A paper from Chris Miller's research group at UC Davis reports that CD8 T cells can play a key role in protecting macaques against an intravaginal challenge with SIVmac239. The study employed a live-attenuated vaccine approach: macaques were immunized with an attenuated SIV/HIV hybrid (SHIV89.6) and then challenged 6-8 months later with the highly virulent SIVmac239. A subset of animals were depleted of CD8 T cells prior to challenge to explore the role of these responses in vaccine-mediated protection. At 14 days post-challenge, 9/9 controls and 4/12 immunized macaques were positive for SIV RNA in the plasma, and viral loads in the RNA-positive immunized animals were significantly lower than in the controls. All five immunized, CD8-depleted macaques showed detectable plasma SIV RNA and viral loads in these animals were significantly higher than in the other two groups.

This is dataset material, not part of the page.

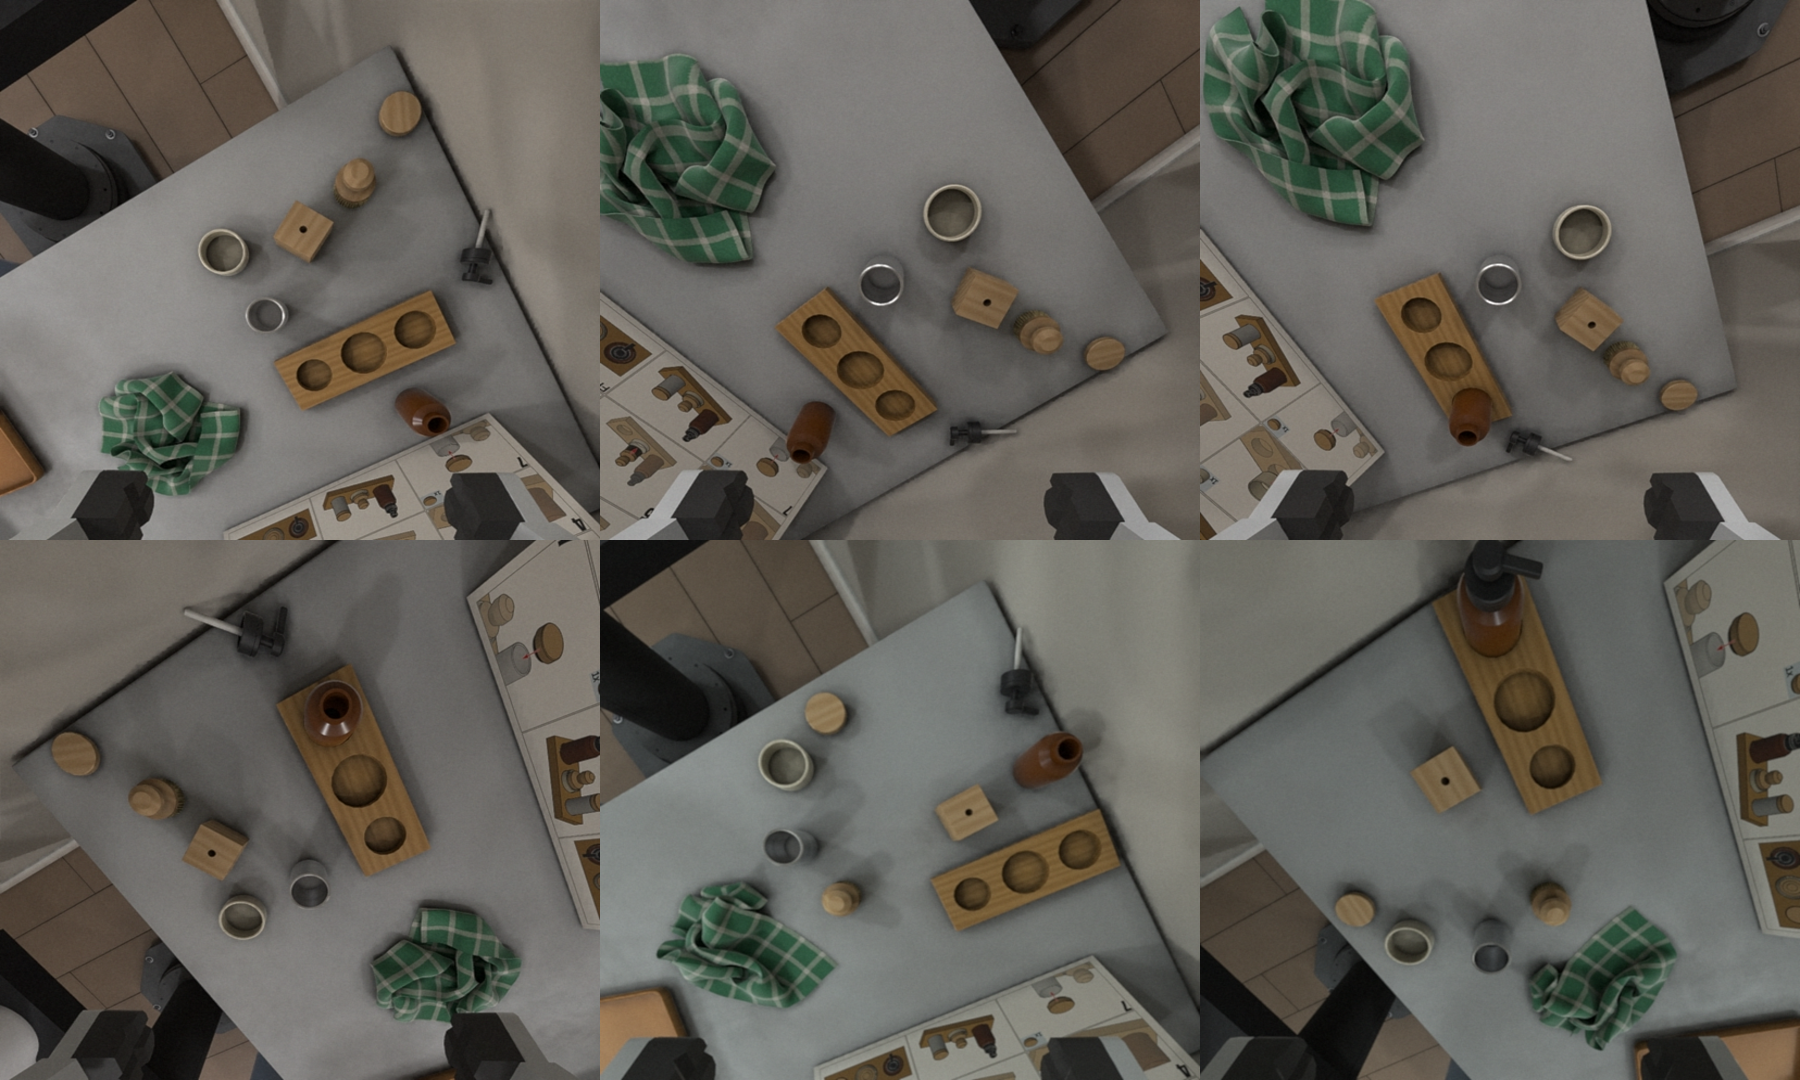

The researchers also investigated the extent of post-challenge CD8 and CD4 T cell proliferation in the macaques, finding that expression of the Ki67 antigen remained stable in the immunized group but increased significantly in controls. Similarly, T cell apoptosis was increased in both controls and CD8-depleted animals but not in the immunized group. SIV-specific CD8 T cells were also significantly more polyfunctional and cytotoxic in both the blood and vagina of immunized macaques compared to the control and CD8-depleted groups. Notably, expansion of SIV-specific CD8 T cells occurred only in the vagina of vaccinees, and none of the five other compartments examined (including blood, lymph nodes and cervix). The researchers conclude that "the presence of SIV-specific CD8 T cells in the vagina on the day of vaginal SIV challenge and a modest expansion of effector T cells was sufficient to stop viral dissemination and uncontrolled SIV replication post-challenge." In discussing the results, they point out that these findings differ from those obtained with prime-boost vaccines, wherein SIV challenge typically leads to systemic proliferation of SIV-specific memory CD8 T cells, perhaps suggesting that induction of local effector CD8 T cells at the site of exposure should be the goal of T cell-based HIV vaccines.
JVI Accepts, published online ahead of print on 10 September 2008
J. Virol. doi:10.1128/JVI.01433-08
Meritxell Genescà, Pamela J. Skinner, Jung Joo Hong, Jun Li, Ding Lu, Michael B. McChesney, and Christopher J. Miller
Center for Comparative Medicine, California National Primate Research Center, University of California, Davis, Davis, CA, 95616 USA; Department of Veterinary and Biomedical Sciences, Department of Microbiology, University of Minnesota, St. Paul, MN, 55108 USA; Department of Pathology, Microbiology and Immunology, School of Veterinary Medicine and Division of Infectious Diseases, School of Medicine, University of California, Davis, Davis, CA, 95616 USA
The presence, at the time of challenge, of antiviral effector T cells in the vaginal mucosa of female rhesus macaques immunized with live-attenuated simian-human immunodeficiency virus (SHIV) 89.6 is associated with consistent and reproducible protection from pathogenic simian immunodeficiency virus (SIV) vaginal challenge (18). Here we definitively demonstrate the protective role of the SIV-specific CD8+ T cell response in the SHIV-immunized monkeys by CD8+ lymphocyte depletion, an intervention that abrogated SHIV-mediated control of challenge virus replication and largely eliminated the SIV-specific T cell responses in blood lymph nodes and genital mucosa. While in the T cell intact SHIV- immunized animals, polyfunctional and degranulating SIV-specific CD8+ T cells were present in the genital tract and lymphoid tissues from the day of challenge until day 14 post-challenge. Strikingly, expansion of SIV-specific CD8+ T cells in the immunized monkeys was minimal and limited to the vagina. Thus, protection from uncontrolled SIV replication in animals immunized with attenuated SHIV 89.6 is primarily mediated by CD8+ T cells that do not undergo dramatic systemic expansion after SIV challenge. These findings demonstrate that despite, and perhaps because of, minimal systemic expansion of T cells at the time of challenge, a stable population of effector-cytotoxic CD8+ T cells can provide significant protection from vaginal SIV challenge.